El cuerpo del muchacho estaba bocabajo y reposaba sobre su propia sangre. Secundino verificó el pulso, poniendo sus dedos sobre la aorta. Se manchó las manos. Levantó la vista hacia el comisario e hizo un gesto desconsolado. Era un gesto insulso, porque la sangre venía de la cabeza destrozada del muchacho. Alguien le había descargado varios golpes con un objeto grueso y macizo. Desde adentro, el comisario el gritó a Sandrita Rubio que no entrara. La chica estaba sentada en el dintel de la puerta, con un ataque de nervios. El resto de la jornada se pasó en las prácticas obligadas en esos casos. No era el primero ni el último crimen en San Andrés. Paniagua se había hecho el estómago de hierro desde que los militares arrasaban las aldeas del interior. Quizá lo singular era que, por primera vez, había sido asesinada una persona de las familias acomodadas del pueblo. Llamó a la jueza Mazas, una señora amarga que iba por los sesenta y que parecía levantarse cada día con la intención de joder a alguno. “¿Con qué me va a arruinar el almuerzo, comisario?”, le dijo. “Un asesinato, licenciada”. Paniagua la llamaba por ese título, porque la jueza quería que la llamaran “doctora”, aunque nunca había conseguido el diploma. Esas vanidades. “Entonces nos vemos en la tarde”, le respondió la señora, “porque estoy ya sentada a la mesa”. “Se me hace que va a venir de inmediato cuando sepa a quién mataron”, se atrevió Paniagua. “Escupa”, lo brusqueó la jueza. “Claudio Morales”. Se imaginó el brinco de la togada. “¿De la familia Morales?”. “El mismo”.

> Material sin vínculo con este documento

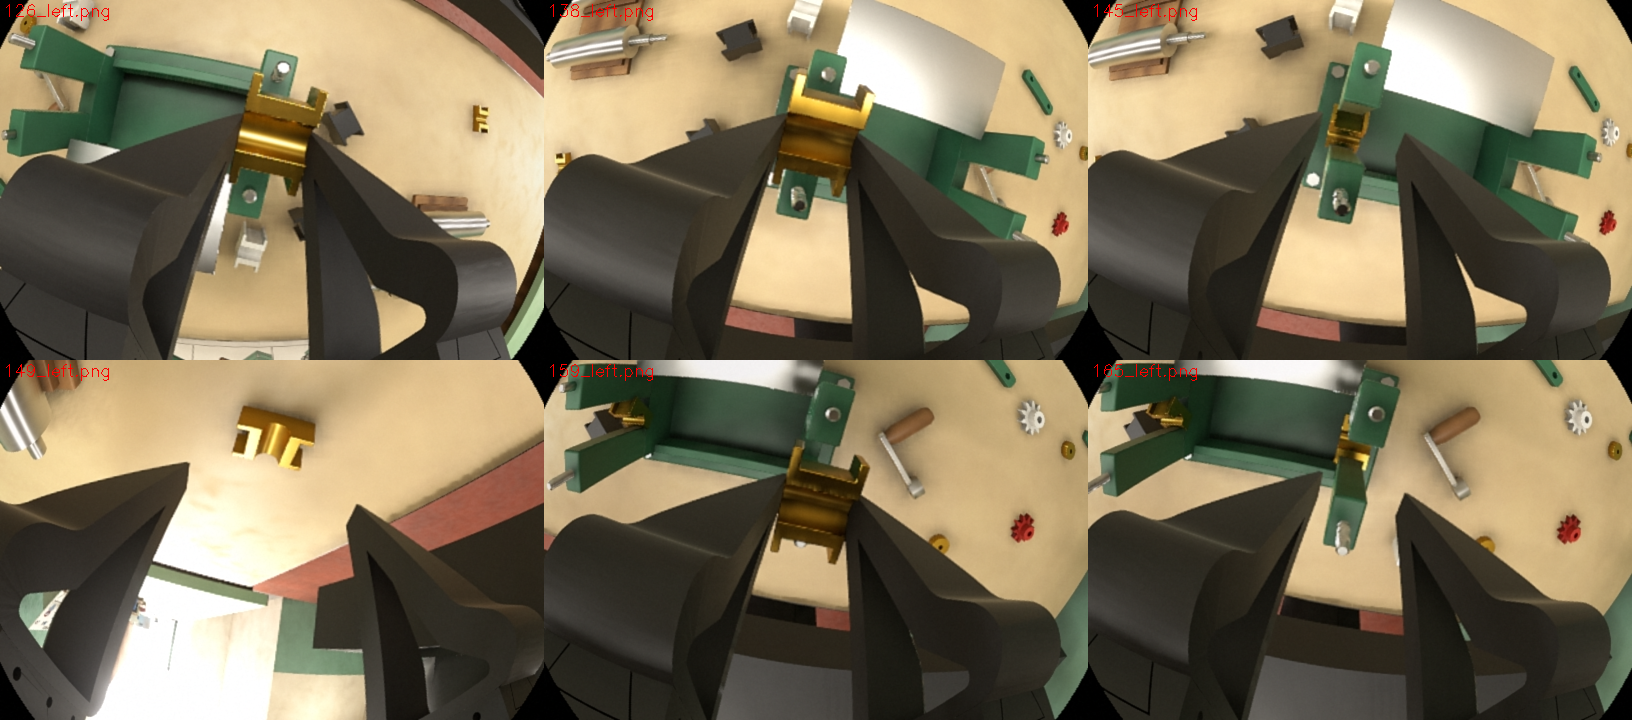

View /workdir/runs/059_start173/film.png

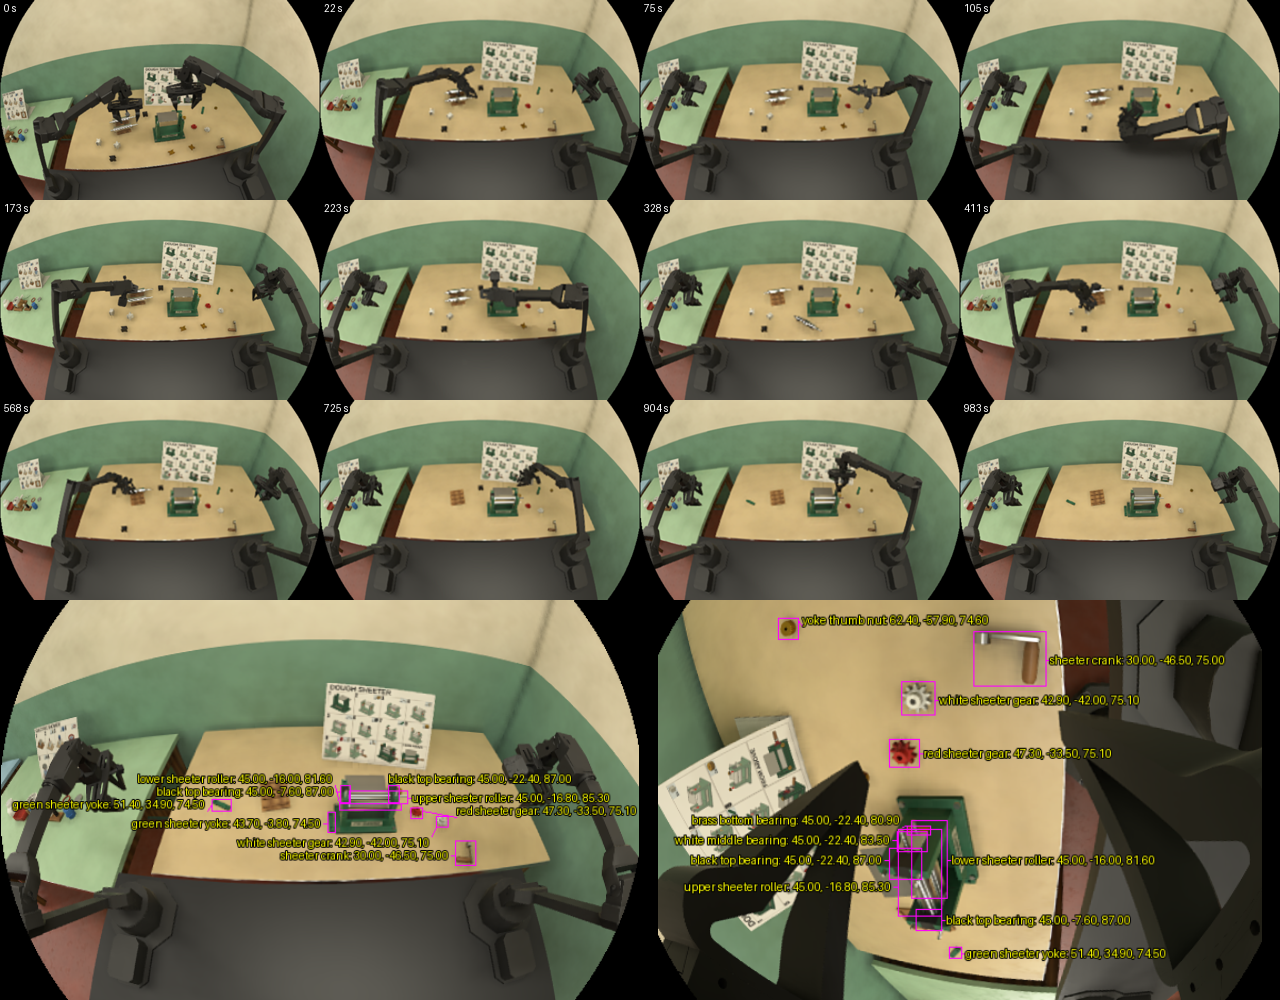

En menos de media hora, la jueza, que estaba en un restaurante de Santa Ana, llegó al pueblo. Detrás de ella, los funcionarios de Ministerio Público, zopilotes disfrazados de blanco que iban a levantar el cadáver. Afuera del chalet, media población curiosa que comentaba el crimen. Por orden de la licenciada Mazas, Paniagua se llevó a Sandra Rubio a la cárcel, en donde le hizo repetir mil veces lo que había pasado. Mientras tanto, los padres del muerto, que estaban en Miami de compras, fueron avisados por las autoridades. No hubo grandes sorpresas en la investigación, sobre todo porque Mazas ya había ubicado al culpable y no hubo quién la contradijera. Según ella, los novios habían discutido, Sandrita había perdido la cabeza y lo había matado. No hubo quién la contradijera, porque la señora era mala hierba y cuando alguno se le atravesaba le inventaba algún delito y lo metía al bote, sin más averiguaciones. Cuando el comisario Paniagua regresó a su casa, le comentó a su mujer el arbitrio de la licenciada Mazas. “No hay móvil, no se encontró el arma del delito y encima Sandrita Rubio dice que es inocente. Con esos datos, no habrá quién la condene”. El comisario se equivocaba, porque varios meses después, un tribunal de amigos de la jueza se dejó convencer por ella y condenó a Sandra a veinte años de prisión. Paniagua le dijo a su mujer: “Así va la justicia en este pueblo. Rogale a Dios no caer en manos de esta gente”. Eran los años en los que la jueza Mazas quería meter preso al alcalde, para presentarse ella a las elecciones, pero esa es otra historia.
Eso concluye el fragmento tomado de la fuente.